Azure PowerShell is een set cmdlets waarmee u Azure-resources rechtstreeks kunt beheren met PowerShell. In december 2018 werd de Az PowerShell-module algemeen beschikbaar. Het is nu de aanbevolen PowerShell-module voor interactie met Azure. Zie Introductie van de Az PowerShell-modulevoor meer informatie over de Az PowerShell-module.
Hoe schakel ik waarschuwingsberichten voor wijziging die fouten veroorzaken uit in Azure PowerShell?
Als u de waarschuwingsberichten voor wijzigingen die fouten veroorzaken in Azure PowerShell wilt onderdrukken, moet u de omgevingsvariabele instellen SuppressAzurePowerShellBreakingChangeWarnings
op true
.
Set-Item -Path Env:\SuppressAzurePowerShellBreakingChangeWarnings -Value $true
Deze omgevingsvariabele moet worden ingesteld voordat u de Az of Az.Accounts PowerShell-module importeert, zodat deze van kracht kan worden in de huidige PowerShell-sessie.
Zie Globale instellingen voor Azure PowerShell configurerenvoor aanvullende methoden voor het uitschakelen van waarschuwingsberichten voor wijziging die fouten veroorzaken in Azure PowerShell.
Hoe schakel ik het waarschuwingsbericht voor buitengebruikstelling van AzureRM uit in Azure PowerShell?
Als u het waarschuwingsbericht voor buitengebruikstelling van AzureRM in Azure PowerShell wilt onderdrukken, moet u de omgevingsvariabele instellen SuppressAzureRmModulesRetiringWarning
op true
.
Set-Item -Path Env:\SuppressAzureRmModulesRetiringWarning -Value $true
Een nadeel van het vorige voorbeeld is dat u de opdracht moet uitvoeren voor elke nieuwe PowerShell-sessie, tenzij u deze toevoegt aan uw PowerShell-profiel.
Als u de omgevingsvariabele permanent wilt instellen, kunt u ook het volgende voorbeeld gebruiken.
[System.Environment]::SetEnvironmentVariable('SuppressAzureRmModulesRetiringWarning', 'true', [System.EnvironmentVariableTarget]::User)
Voor algemene HTTP-respons (behalve de antwoordstatuscode is 429), gebruikt Azure PowerShell de waarde die is gedefinieerd in de omgevingsvariabele AZURE_PS_HTTP_MAX_RETRIES
. De minimumwaarde is 0. Als dit niet is opgegeven, gebruikt Azure PowerShell de STANDAARD-SDK-waarde.
[System.Environment]::SetEnvironmentVariable('AZURE_PS_HTTP_MAX_RETRIES ', 3, [System.EnvironmentVariableTarget]::User)

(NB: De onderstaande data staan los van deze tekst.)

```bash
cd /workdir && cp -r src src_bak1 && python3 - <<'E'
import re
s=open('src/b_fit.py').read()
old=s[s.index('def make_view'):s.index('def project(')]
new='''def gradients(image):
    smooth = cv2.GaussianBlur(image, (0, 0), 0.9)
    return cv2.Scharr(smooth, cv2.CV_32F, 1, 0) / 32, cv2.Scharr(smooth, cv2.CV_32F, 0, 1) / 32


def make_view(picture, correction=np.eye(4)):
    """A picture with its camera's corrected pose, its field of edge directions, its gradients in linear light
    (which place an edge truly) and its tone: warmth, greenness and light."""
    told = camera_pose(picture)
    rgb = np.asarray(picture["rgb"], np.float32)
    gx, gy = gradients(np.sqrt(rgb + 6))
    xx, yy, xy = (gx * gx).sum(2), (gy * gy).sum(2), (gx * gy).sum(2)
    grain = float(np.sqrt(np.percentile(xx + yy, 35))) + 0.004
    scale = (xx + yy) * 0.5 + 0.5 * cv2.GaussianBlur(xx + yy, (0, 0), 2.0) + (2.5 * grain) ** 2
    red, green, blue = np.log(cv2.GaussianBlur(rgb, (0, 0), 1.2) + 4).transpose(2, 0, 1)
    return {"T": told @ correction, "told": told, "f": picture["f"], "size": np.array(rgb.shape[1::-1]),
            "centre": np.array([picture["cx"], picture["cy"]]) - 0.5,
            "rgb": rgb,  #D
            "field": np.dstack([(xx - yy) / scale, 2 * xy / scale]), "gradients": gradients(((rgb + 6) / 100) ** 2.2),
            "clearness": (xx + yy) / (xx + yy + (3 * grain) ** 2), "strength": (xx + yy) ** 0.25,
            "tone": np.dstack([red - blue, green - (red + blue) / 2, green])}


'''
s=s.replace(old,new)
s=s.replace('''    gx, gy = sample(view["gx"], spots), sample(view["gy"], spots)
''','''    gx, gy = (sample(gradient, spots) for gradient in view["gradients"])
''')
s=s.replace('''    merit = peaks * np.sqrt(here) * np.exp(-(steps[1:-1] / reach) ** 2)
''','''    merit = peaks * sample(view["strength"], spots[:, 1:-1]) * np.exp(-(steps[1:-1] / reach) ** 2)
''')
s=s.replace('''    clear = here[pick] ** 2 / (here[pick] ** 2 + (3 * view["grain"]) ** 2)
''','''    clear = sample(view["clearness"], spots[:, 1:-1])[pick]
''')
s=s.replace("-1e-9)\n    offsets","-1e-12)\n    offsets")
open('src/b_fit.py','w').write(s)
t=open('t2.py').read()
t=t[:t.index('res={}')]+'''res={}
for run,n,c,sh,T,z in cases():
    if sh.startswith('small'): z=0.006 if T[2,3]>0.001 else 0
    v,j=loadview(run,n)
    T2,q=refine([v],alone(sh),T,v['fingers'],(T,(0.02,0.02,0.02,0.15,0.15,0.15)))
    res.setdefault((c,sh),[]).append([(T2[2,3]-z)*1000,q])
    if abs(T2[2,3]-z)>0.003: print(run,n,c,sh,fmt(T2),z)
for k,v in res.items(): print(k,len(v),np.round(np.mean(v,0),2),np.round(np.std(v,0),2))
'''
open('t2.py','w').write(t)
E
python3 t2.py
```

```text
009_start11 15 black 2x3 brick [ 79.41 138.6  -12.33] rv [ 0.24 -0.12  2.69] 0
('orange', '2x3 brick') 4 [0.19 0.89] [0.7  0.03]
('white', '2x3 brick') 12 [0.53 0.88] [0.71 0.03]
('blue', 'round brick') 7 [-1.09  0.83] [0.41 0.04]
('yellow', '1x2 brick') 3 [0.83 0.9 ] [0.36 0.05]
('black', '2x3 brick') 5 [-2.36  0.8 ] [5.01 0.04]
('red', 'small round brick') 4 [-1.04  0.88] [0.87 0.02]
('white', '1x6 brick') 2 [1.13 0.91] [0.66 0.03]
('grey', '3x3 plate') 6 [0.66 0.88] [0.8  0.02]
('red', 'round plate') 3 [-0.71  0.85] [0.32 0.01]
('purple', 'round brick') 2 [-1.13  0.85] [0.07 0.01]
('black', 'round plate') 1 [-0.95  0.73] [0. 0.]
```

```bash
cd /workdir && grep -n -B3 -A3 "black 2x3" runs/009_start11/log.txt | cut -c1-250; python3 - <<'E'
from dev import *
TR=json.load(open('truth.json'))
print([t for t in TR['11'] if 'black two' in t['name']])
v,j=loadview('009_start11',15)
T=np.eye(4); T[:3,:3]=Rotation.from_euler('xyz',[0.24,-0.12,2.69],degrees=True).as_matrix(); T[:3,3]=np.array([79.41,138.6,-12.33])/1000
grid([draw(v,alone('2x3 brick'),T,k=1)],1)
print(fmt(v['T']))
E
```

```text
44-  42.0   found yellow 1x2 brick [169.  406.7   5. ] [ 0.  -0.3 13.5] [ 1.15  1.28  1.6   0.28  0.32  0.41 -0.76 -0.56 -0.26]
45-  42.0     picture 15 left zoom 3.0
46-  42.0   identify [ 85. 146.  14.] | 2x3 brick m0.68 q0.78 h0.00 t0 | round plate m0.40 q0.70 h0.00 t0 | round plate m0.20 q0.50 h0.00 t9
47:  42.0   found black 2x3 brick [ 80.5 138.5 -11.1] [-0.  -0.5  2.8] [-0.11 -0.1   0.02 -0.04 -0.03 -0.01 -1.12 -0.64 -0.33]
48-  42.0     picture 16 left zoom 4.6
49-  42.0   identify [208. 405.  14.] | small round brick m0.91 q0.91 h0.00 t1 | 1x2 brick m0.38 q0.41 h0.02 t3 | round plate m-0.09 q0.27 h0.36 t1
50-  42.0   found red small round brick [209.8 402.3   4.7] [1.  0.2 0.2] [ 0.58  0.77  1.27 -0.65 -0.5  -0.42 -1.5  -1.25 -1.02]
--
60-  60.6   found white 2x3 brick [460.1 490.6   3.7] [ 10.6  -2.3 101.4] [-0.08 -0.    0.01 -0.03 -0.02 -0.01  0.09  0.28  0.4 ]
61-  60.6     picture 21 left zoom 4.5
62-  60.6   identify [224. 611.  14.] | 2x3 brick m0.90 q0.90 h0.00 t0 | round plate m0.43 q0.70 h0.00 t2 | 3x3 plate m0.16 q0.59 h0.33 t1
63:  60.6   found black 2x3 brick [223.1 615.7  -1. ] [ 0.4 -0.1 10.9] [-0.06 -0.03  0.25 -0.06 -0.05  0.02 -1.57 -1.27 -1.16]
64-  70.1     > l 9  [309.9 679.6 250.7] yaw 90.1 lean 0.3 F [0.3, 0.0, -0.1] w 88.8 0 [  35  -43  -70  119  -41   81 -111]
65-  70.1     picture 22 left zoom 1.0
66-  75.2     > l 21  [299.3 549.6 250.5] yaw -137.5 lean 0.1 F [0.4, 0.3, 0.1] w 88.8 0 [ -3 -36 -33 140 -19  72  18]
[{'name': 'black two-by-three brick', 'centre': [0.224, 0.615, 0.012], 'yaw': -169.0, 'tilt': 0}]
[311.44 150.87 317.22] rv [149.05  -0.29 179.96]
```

Als de HTTP-antwoordstatuscode 429 is, gebruikt Azure PowerShell de waarde die is gedefinieerd in de omgevingsvariabele AZURE_PS_HTTP_MAX_RETRIES_FOR_429
. De minimumwaarde is 1. De totale tijden van nieuwe pogingen van statuscode 429 is (AZURE_PS_HTTP_MAX_RETRIES
+ 1) * AZURE_PS_HTTP_MAX_RETRIES_FOR_429
- 1. Als dit niet is opgegeven, gebruikt Azure PowerShell de STANDAARD-SDK-waarde.
[System.Environment]::SetEnvironmentVariable('AZURE_PS_HTTP_MAX_RETRIES_FOR_429 ', 3, [System.EnvironmentVariableTarget]::User)
U kunt het volgende codefragment gebruiken om een SecureString ($secureString
) te converteren naar tekst zonder opmaak ($plainText
):
$ssPtr = [System.Runtime.InteropServices.Marshal]::SecureStringToBSTR($secureString)
try {
$plaintext = [System.Runtime.InteropServices.Marshal]::PtrToStringBSTR($ssPtr)
# Perform operations with the contents of $plaintext in this section.
} finally {
# The following line ensures that sensitive data is not left in memory.
$plainText = [System.Runtime.InteropServices.Marshal]::ZeroFreeBSTR($ssPtr)
}
Opmerking: tekst zonder opmaak zorgvuldig verwerken, omdat deze minder veilig is dan een SecureString.